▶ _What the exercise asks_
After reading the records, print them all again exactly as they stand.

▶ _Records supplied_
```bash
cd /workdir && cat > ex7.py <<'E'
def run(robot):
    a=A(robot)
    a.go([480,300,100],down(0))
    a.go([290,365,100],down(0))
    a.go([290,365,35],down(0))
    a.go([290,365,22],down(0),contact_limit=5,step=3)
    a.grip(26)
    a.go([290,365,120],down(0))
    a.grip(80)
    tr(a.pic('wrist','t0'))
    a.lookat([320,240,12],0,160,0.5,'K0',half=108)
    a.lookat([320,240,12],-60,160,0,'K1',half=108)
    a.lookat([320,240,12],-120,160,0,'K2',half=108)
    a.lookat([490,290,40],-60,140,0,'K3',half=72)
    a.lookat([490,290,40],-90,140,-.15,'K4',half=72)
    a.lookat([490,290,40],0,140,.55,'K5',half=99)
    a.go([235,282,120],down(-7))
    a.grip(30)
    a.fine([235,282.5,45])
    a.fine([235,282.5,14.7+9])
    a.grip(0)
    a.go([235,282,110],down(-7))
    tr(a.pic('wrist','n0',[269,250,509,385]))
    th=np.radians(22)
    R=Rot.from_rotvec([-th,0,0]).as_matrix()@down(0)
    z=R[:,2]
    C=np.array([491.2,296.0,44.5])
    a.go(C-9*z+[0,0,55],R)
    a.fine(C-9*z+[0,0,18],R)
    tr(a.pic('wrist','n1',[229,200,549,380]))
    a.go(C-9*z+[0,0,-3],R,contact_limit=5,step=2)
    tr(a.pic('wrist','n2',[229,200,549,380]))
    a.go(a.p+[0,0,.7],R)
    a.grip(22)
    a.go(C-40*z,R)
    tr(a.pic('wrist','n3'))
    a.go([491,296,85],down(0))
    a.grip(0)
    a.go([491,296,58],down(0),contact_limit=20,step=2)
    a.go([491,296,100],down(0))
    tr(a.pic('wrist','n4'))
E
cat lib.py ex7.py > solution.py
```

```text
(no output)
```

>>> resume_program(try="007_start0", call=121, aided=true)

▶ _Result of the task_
```bash
cd /workdir && cat > ex7.py <<'E'
def run(robot):
    a=A(robot)
    a.go([480,300,100],down(0))
    a.go([290,365,100],down(0))
    a.go([290,365,35],down(0))
    a.go([290,365,22],down(0),contact_limit=5,step=3)
    a.grip(26)
    a.go([290,365,120],down(0))
    a.grip(80)
    tr(a.pic('wrist','t0'))
    a.lookat([320,240,12],0,160,0.5,'K0',half=108)
    a.lookat([320,240,12],-60,160,0,'K1',half=108)
    a.lookat([320,240,12],-120,160,0,'K2',half=108)
    a.lookat([490,290,40],-60,140,0,'K3',half=72)
    a.lookat([490,290,40],-90,140,-.15,'K4',half=72)
    a.lookat([490,290,40],0,140,.55,'K5',half=99)
    a.go([235,282,120],down(-7))
    a.grip(30)
    a.fine([235,282.5,45])
    a.fine([235,282.5,14.7+9])
    a.grip(0)
    a.go([235,282,110],down(-7))
    tr(a.pic('wrist','n0',[269,250,509,385]))
    th=np.radians(22)
    R=Rot.from_rotvec([-th,0,0]).as_matrix()@down(0)
    z=R[:,2]
    C=np.array([491.2,296.0,44.5])
    a.go(C-9*z+[0,0,55],R)
    a.fine(C-9*z+[0,0,18],R)
    tr(a.pic('wrist','n1',[229,200,549,380]))
    a.go(C-9*z+[0,0,-3],R,contact_limit=5,step=2)
    tr(a.pic('wrist','n2',[229,200,549,380]))
    a.go(a.p+[0,0,.7],R)
    a.grip(22)
    a.go(C-40*z,R)
    tr(a.pic('wrist','n3'))
    a.go([491,296,85],down(0))
    a.grip(0)
    a.go([491,296,58],down(0),contact_limit=20,step=2)
    a.go([491,296,100],down(0))
    tr(a.pic('wrist','n4'))
E
cat lib.py ex7.py > solution.py
```

```text
(no output)
```

>>> resume_program(try="007_start0", call=121, aided=true)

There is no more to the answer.